Флинн глянула на него:
– Все равно не понимаю, почему ты не отговорил ее сам.
– Потому что, по сути, я тут ничего не решаю. Из-за более насущных проблем.
– О чем ты?
– Лоубир знает историю своего мира и тайную историю нашего. История, в результате которой появился ее мир, включает убийство президента.
– Гонсалес? Да иди ты.
– Она не дожила до конца второго срока.
– Ее выберут снова?
– Да. И по мнению Лоубир, именно убийство Гонсалес раскрутило маховик джекпота на полную.
– Черт.
– Мы, возможно, сумеем этого не допустить.
– Лоубир знает, как изменить историю?
– Это еще не история. Лоубир знает в значительной степени, что на самом деле произошло здесь. Теперь наши миры разошлись и будут расходиться дальше. Расхождение можно направить, но лишь приблизительно. Никаких гарантий, что получится в результате.
– Она хочет остановить джекпот?
– Смягчить в лучшем случае. Он уже в значительной степени начался. Лоубир надеется, и я тоже, что в этом континууме удастся избежать системы, которая действует в ее мире. Она считает, и тут я тоже согласен, что первый необходимый шаг – предотвратить убийство Фелиции Гонсалес.
Флинн смотрела на него круглыми глазами. Это что, самый бредовый бред, даже после событий последней недели? Его серые глаза были совершенно серьезны.
– Кто убивает президента?
– Вице-президент, если не входить в подробности.
– Уолли Амброуз? Эта гнида?
– То, что делает «Сольветра» и ваш конкурент, может еще изменить события, но за счет краха мировой экономики, что само по себе опасно. Однако я не знаю всего, что знает Лоубир. Она не посвящает меня полностью во все, что ей известно. К тому же у нее несравненно больше опыта. Скажи она, что без применения тусняка президента не спасти, я бы его использовал.
– Почему?
– Потому что она рассказала мне, каков ее мир. Изложила свою карьеру, свою жизнь. Я не хочу идти в ту сторону.
– Эй, где моя клевая медсестричка? – заорал Коннер.

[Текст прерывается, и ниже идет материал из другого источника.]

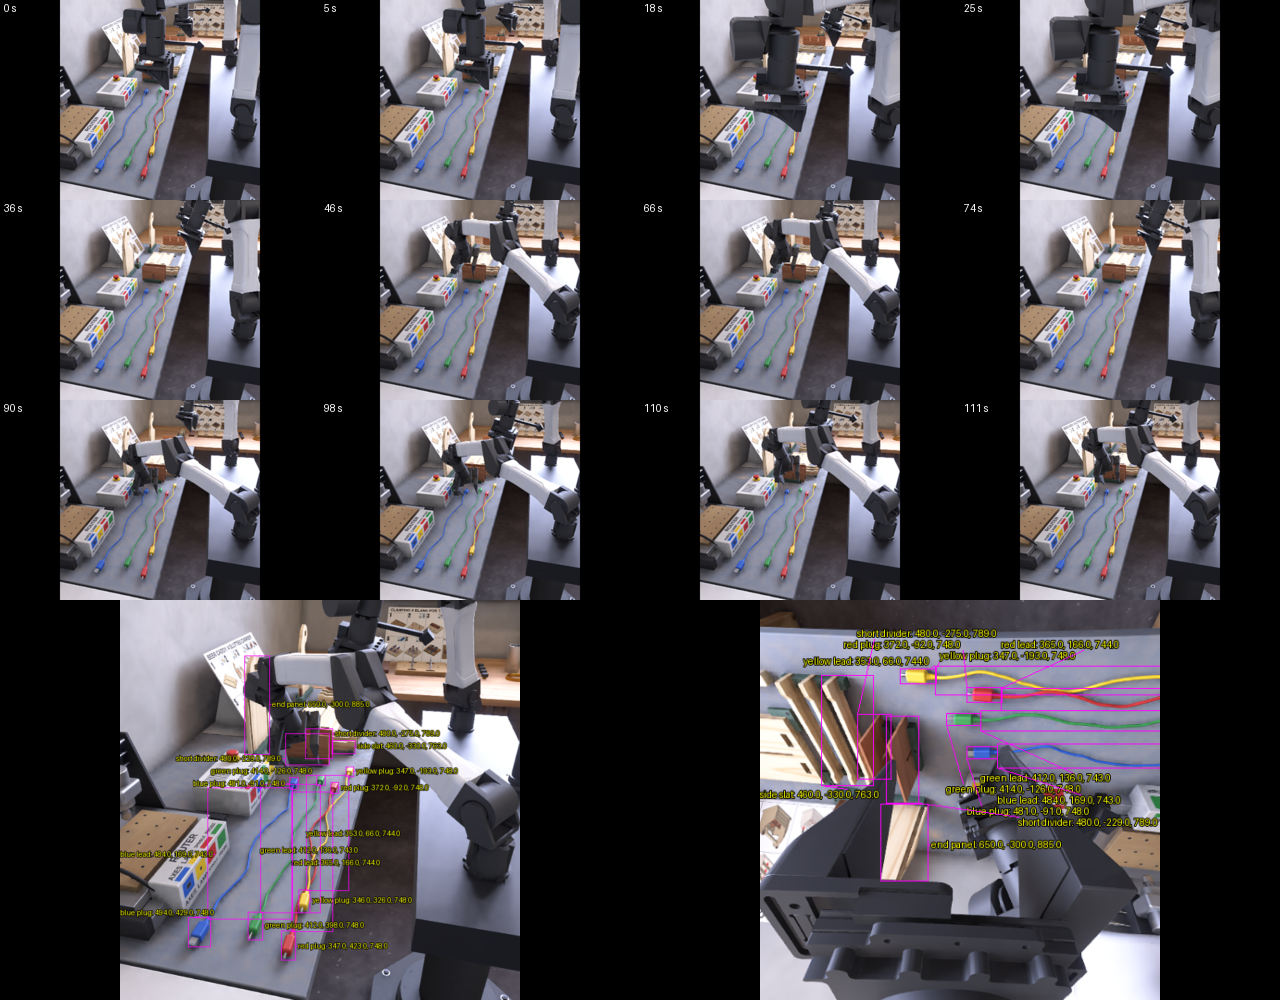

Его единственная рука с вытатуированным по длине гаптразовским девизом «Всегда впереди» обнимала черную шею Мейкона. Сам Мейкон был по пояс голый, в мокрых трусах, волосы тоже мокрые. Коннера он по большей части уже упаковал в полартек и теперь, уложив на койку, помог натянуть рукав.
– Пойду за своей одеждой, – сказал Мейкон, потом глянул на Флинн и Грифа. – У вас все в порядке?
– Лучше некуда, – сказала Флинн.
– Как Бертон? – спросил Коннер, глядя на ее лежащего без сознания брата.
– Это к врачам, – ответила она.
– Головной офис отменил раздачу, – сообщил Гриф Мейкону.
– Ладно, – сказал Мейкон. – Объясните мне, что это должно было быть?
– В другой раз, – ответил Гриф.
Мейкон поднял брови, повторил: «Схожу за одеждой» – и вышел.